Financial markets have reacted with optimistic anticipation for Magyar’s reforms. Hungarian bonds, stocks and currency ‘pushed to the brink of multi-year highs’ days before the election took place (Figure 1). Meanwhile, the Budapest stock index (BUX) reached a record high of more than 136,000 points the day after the election, demonstrating a reduction of Hungary’s policy risk premium (Figure 2).
Figure 2. BUX reaches record highs day after election
Budapest Stock Exchange Index as of 13 April 2026

Source: Trading Economics
Despite the strong pro-European stance that inspired investor confidence and cemented his victory, Magyar’s election cannot be seen as a hard-Western ideological pivot for Hungary. He has been careful not to present himself as a liberal, focusing on the economy and deteriorating public services in his campaign, a pragmatic move that has helped him win over past Orbán voters.
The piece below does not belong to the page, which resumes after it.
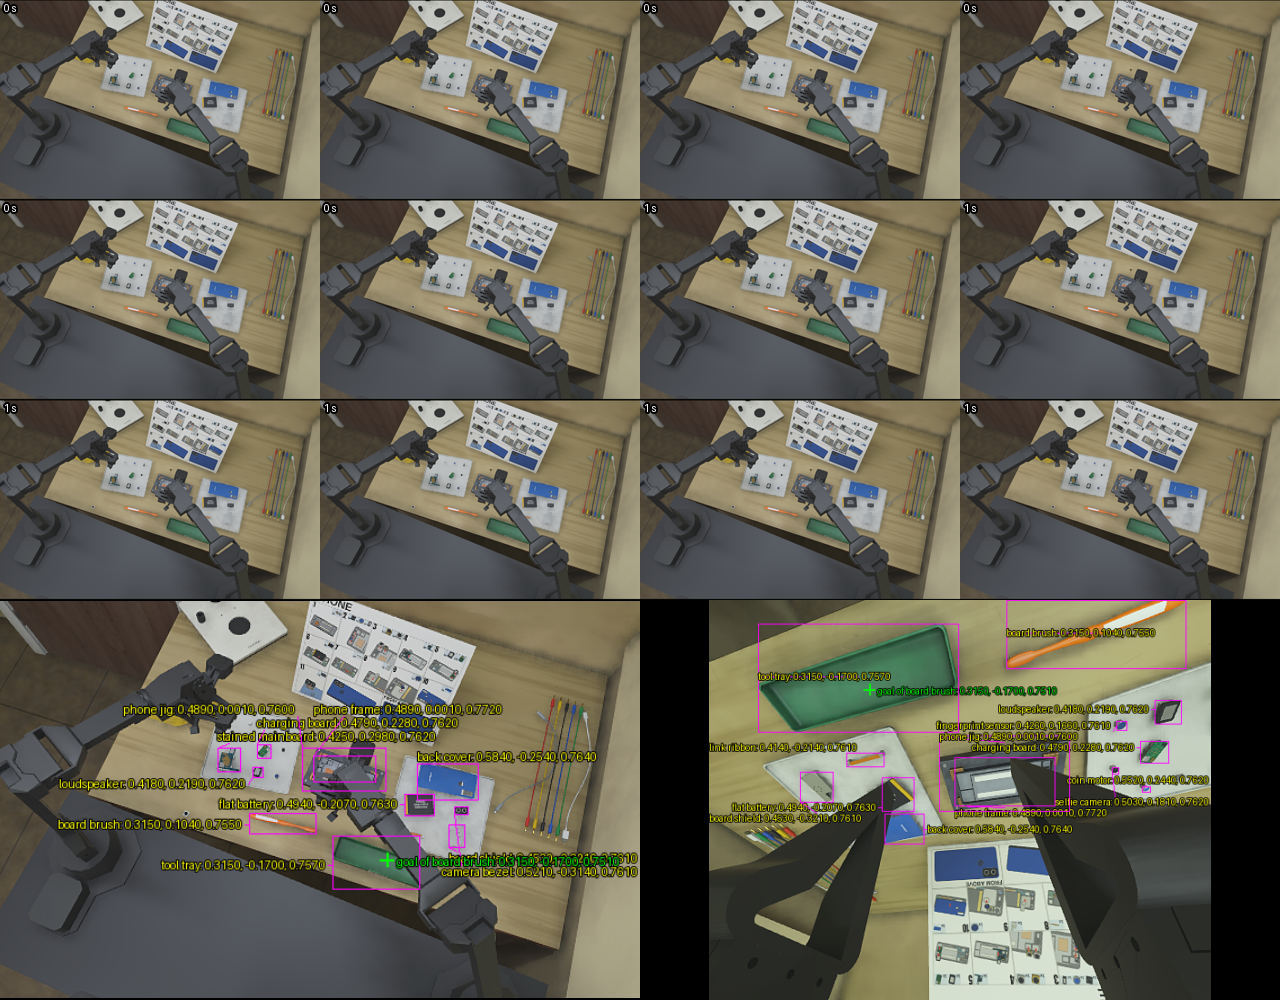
His conservative-Right party are maintaining the pro-family position of the Orbán government, pledging family allowances and maternity benefits.
Magyar, which literally means ‘Hungarian’, also espouses nationalist stances that are clear from his economic and foreign policy programme, such as prohibiting the mass employment of guest workers and rejecting immigration quotas. Ever the pragmatist, he plans to keep using Russian oil, at least until Hungary can reduce its dependence.
However, he is expected to unblock a €90bn euro EU loan to Ukraine, which Orbán had previously prevented. In this way, Magyar has carefully played the game both at home and abroad: making it clear that Hungary wants to orientate itself towards Europe and away from Russia, but not sacrificing domestic interests for his relationship with Brussels. Nevertheless, after 16 years of Orbán’s loud belittlement of Europe and liberal principles, Magyar is a breath of fresh air and evidently a propitious bet for global investors.
Mariam Khan is an Economist at OMFIF.